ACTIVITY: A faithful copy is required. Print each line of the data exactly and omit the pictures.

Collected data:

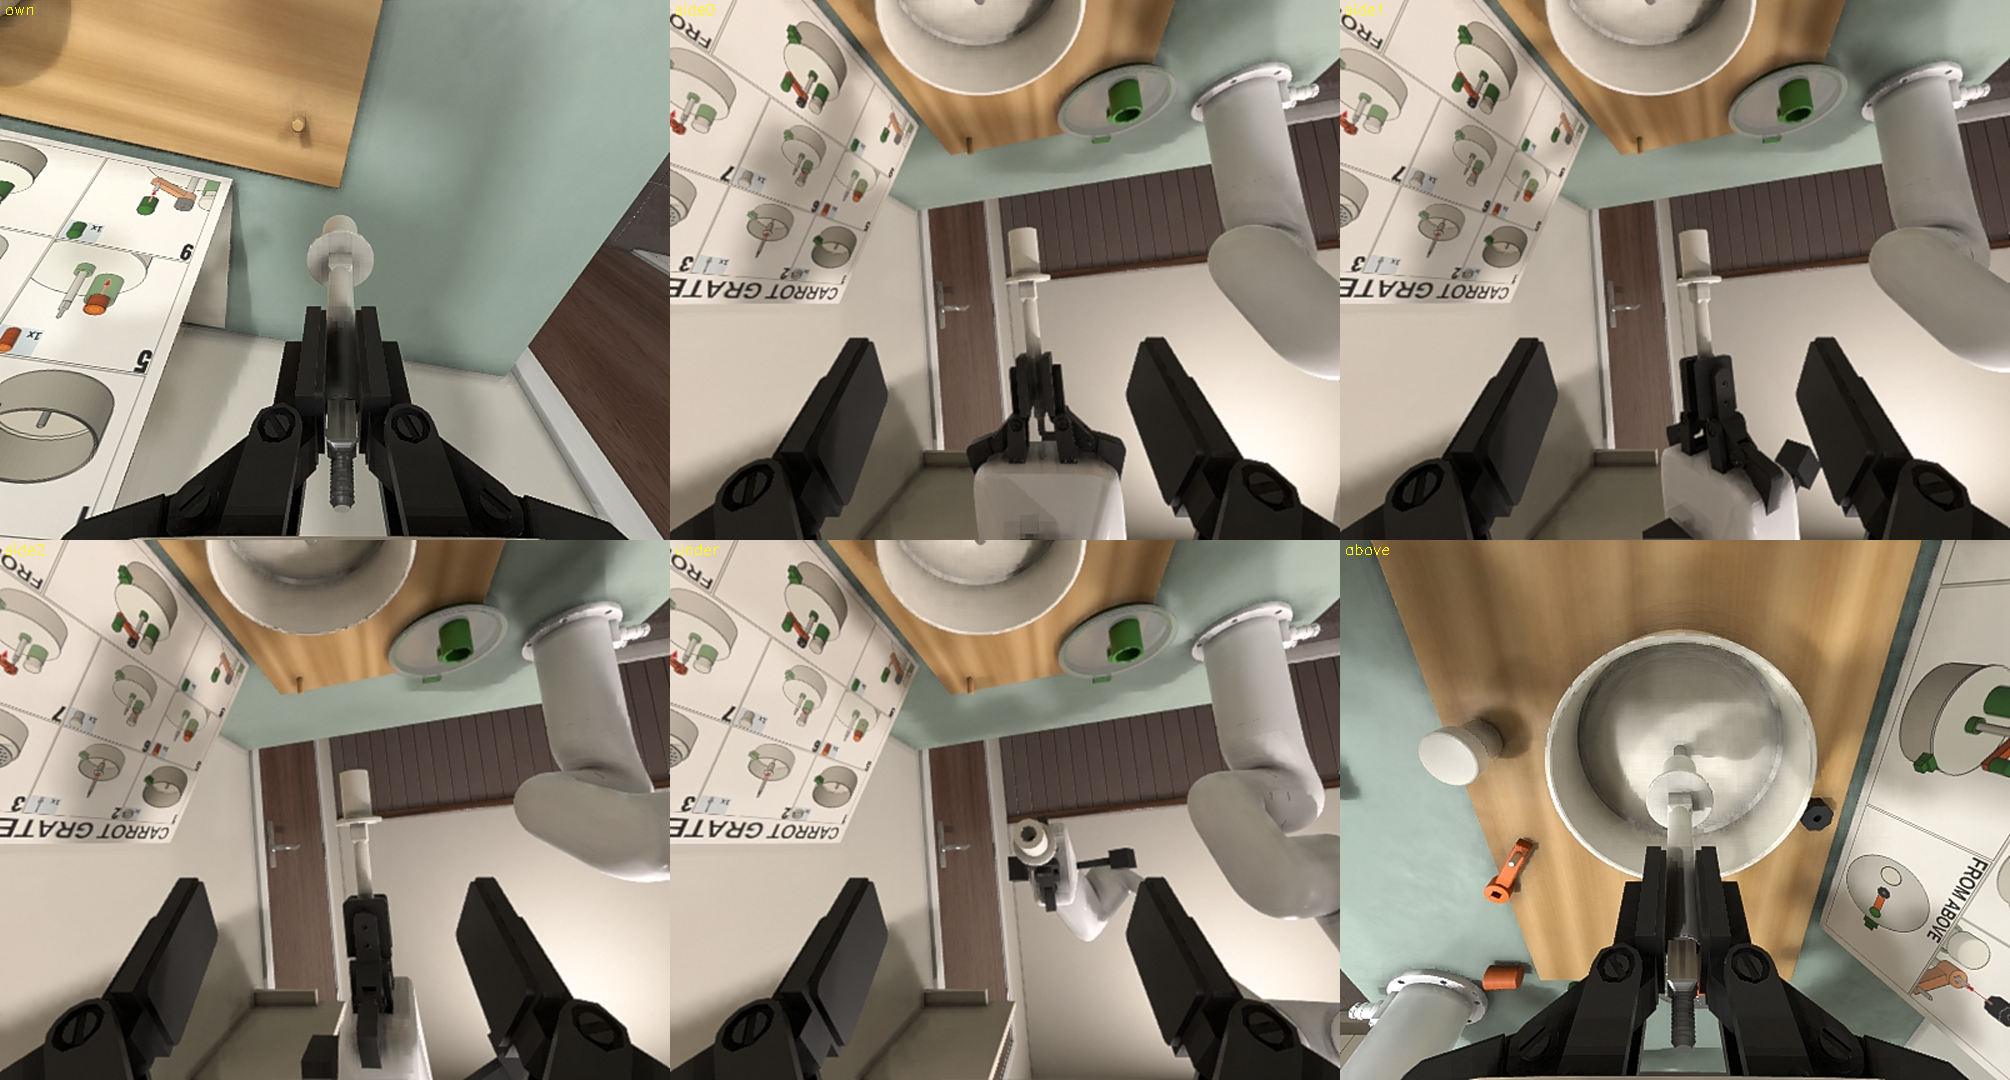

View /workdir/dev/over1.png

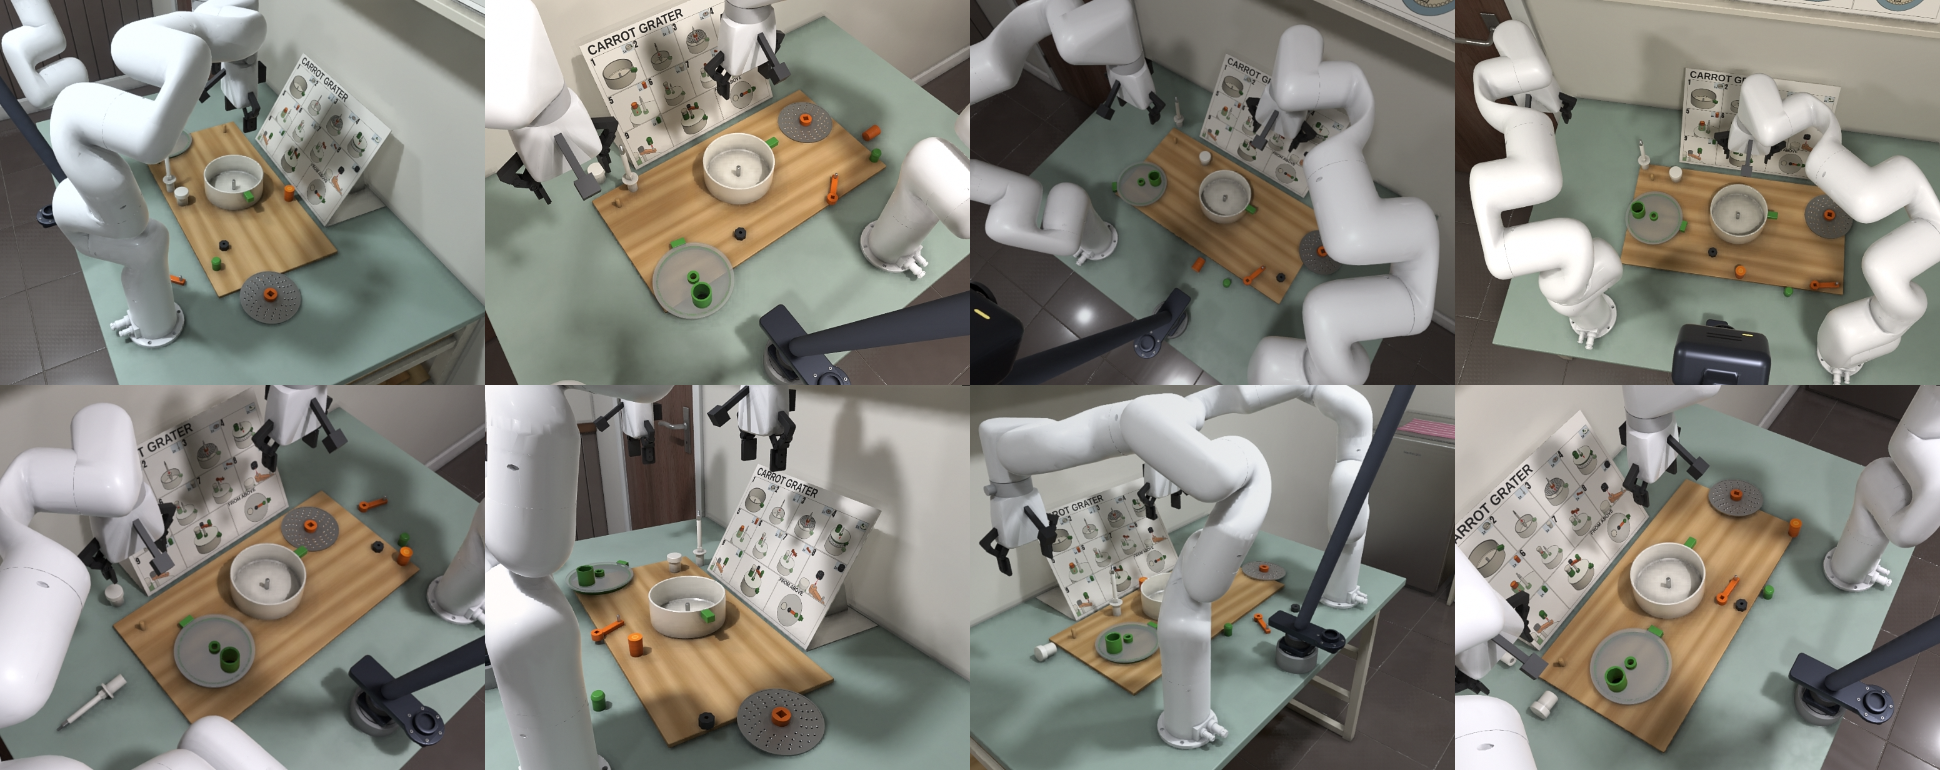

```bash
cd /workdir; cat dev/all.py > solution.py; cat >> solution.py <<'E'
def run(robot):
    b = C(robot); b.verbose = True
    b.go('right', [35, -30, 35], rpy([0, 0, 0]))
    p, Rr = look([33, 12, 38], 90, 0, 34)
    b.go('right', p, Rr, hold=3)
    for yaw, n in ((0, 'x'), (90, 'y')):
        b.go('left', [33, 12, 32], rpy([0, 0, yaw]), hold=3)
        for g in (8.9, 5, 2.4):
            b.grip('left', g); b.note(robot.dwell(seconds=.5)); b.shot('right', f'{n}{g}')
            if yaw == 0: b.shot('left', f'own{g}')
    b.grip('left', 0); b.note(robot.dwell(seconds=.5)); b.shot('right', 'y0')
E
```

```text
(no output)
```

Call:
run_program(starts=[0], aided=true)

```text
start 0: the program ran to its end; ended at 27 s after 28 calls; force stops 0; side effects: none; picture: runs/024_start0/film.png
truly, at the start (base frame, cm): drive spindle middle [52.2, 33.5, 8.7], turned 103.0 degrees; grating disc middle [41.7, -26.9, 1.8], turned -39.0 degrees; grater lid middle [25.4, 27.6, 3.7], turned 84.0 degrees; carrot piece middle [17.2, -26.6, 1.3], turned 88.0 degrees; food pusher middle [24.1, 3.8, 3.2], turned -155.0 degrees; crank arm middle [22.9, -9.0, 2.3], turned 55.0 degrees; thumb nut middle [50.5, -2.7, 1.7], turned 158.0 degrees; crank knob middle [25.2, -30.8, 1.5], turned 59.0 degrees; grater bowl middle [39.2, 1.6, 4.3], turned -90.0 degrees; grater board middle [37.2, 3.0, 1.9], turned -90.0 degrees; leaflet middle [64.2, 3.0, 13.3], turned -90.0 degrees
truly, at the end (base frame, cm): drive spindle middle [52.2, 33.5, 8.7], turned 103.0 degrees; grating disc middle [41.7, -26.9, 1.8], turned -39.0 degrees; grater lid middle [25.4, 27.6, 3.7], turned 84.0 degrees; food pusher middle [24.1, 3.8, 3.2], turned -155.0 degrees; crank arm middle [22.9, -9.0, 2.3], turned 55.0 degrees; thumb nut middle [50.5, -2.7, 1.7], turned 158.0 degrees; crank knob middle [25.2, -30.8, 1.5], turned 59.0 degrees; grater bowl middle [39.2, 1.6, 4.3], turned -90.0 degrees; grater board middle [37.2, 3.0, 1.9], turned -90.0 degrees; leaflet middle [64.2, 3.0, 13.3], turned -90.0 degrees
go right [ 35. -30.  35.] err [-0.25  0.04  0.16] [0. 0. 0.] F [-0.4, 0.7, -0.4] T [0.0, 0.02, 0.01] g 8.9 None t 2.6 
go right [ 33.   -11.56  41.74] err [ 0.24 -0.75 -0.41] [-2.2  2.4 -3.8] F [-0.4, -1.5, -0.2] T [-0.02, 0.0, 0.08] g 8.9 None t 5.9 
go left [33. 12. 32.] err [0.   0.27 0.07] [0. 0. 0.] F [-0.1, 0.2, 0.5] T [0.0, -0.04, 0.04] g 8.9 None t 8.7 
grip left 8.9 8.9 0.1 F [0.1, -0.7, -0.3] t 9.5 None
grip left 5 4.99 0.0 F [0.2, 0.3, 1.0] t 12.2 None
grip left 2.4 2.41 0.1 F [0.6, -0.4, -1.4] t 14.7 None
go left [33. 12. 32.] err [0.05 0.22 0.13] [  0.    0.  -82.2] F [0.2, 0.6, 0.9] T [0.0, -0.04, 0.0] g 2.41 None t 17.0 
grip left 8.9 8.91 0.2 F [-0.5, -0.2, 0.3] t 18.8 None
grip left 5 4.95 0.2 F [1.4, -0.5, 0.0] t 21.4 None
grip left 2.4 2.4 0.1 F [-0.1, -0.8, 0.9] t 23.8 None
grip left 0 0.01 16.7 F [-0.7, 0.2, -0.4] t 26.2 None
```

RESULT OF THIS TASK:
View /workdir/dev/over1.png


```bash
cd /workdir; cat dev/all.py > solution.py; cat >> solution.py <<'E'
def run(robot):
    b = C(robot); b.verbose = True
    b.go('right', [35, -30, 35], rpy([0, 0, 0]))
    p, Rr = look([33, 12, 38], 90, 0, 34)
    b.go('right', p, Rr, hold=3)
    for yaw, n in ((0, 'x'), (90, 'y')):
        b.go('left', [33, 12, 32], rpy([0, 0, yaw]), hold=3)
        for g in (8.9, 5, 2.4):
            b.grip('left', g); b.note(robot.dwell(seconds=.5)); b.shot('right', f'{n}{g}')
            if yaw == 0: b.shot('left', f'own{g}')
    b.grip('left', 0); b.note(robot.dwell(seconds=.5)); b.shot('right', 'y0')
E
```

```text
(no output)
```

Call:
run_program(starts=[0], aided=true)

```text
start 0: the program ran to its end; ended at 27 s after 28 calls; force stops 0; side effects: none; picture: runs/024_start0/film.png
truly, at the start (base frame, cm): drive spindle middle [52.2, 33.5, 8.7], turned 103.0 degrees; grating disc middle [41.7, -26.9, 1.8], turned -39.0 degrees; grater lid middle [25.4, 27.6, 3.7], turned 84.0 degrees; carrot piece middle [17.2, -26.6, 1.3], turned 88.0 degrees; food pusher middle [24.1, 3.8, 3.2], turned -155.0 degrees; crank arm middle [22.9, -9.0, 2.3], turned 55.0 degrees; thumb nut middle [50.5, -2.7, 1.7], turned 158.0 degrees; crank knob middle [25.2, -30.8, 1.5], turned 59.0 degrees; grater bowl middle [39.2, 1.6, 4.3], turned -90.0 degrees; grater board middle [37.2, 3.0, 1.9], turned -90.0 degrees; leaflet middle [64.2, 3.0, 13.3], turned -90.0 degrees
truly, at the end (base frame, cm): drive spindle middle [52.2, 33.5, 8.7], turned 103.0 degrees; grating disc middle [41.7, -26.9, 1.8], turned -39.0 degrees; grater lid middle [25.4, 27.6, 3.7], turned 84.0 degrees; food pusher middle [24.1, 3.8, 3.2], turned -155.0 degrees; crank arm middle [22.9, -9.0, 2.3], turned 55.0 degrees; thumb nut middle [50.5, -2.7, 1.7], turned 158.0 degrees; crank knob middle [25.2, -30.8, 1.5], turned 59.0 degrees; grater bowl middle [39.2, 1.6, 4.3], turned -90.0 degrees; grater board middle [37.2, 3.0, 1.9], turned -90.0 degrees; leaflet middle [64.2, 3.0, 13.3], turned -90.0 degrees
go right [ 35. -30.  35.] err [-0.25  0.04  0.16] [0. 0. 0.] F [-0.4, 0.7, -0.4] T [0.0, 0.02, 0.01] g 8.9 None t 2.6 
go right [ 33.   -11.56  41.74] err [ 0.24 -0.75 -0.41] [-2.2  2.4 -3.8] F [-0.4, -1.5, -0.2] T [-0.02, 0.0, 0.08] g 8.9 None t 5.9 
go left [33. 12. 32.] err [0.   0.27 0.07] [0. 0. 0.] F [-0.1, 0.2, 0.5] T [0.0, -0.04, 0.04] g 8.9 None t 8.7 
grip left 8.9 8.9 0.1 F [0.1, -0.7, -0.3] t 9.5 None
grip left 5 4.99 0.0 F [0.2, 0.3, 1.0] t 12.2 None
grip left 2.4 2.41 0.1 F [0.6, -0.4, -1.4] t 14.7 None
go left [33. 12. 32.] err [0.05 0.22 0.13] [  0.    0.  -82.2] F [0.2, 0.6, 0.9] T [0.0, -0.04, 0.0] g 2.41 None t 17.0 
grip left 8.9 8.91 0.2 F [-0.5, -0.2, 0.3] t 18.8 None
grip left 5 4.95 0.2 F [1.4, -0.5, 0.0] t 21.4 None
grip left 2.4 2.4 0.1 F [-0.1, -0.8, 0.9] t 23.8 None
grip left 0 0.01 16.7 F [-0.7, 0.2, -0.4] t 26.2 None
```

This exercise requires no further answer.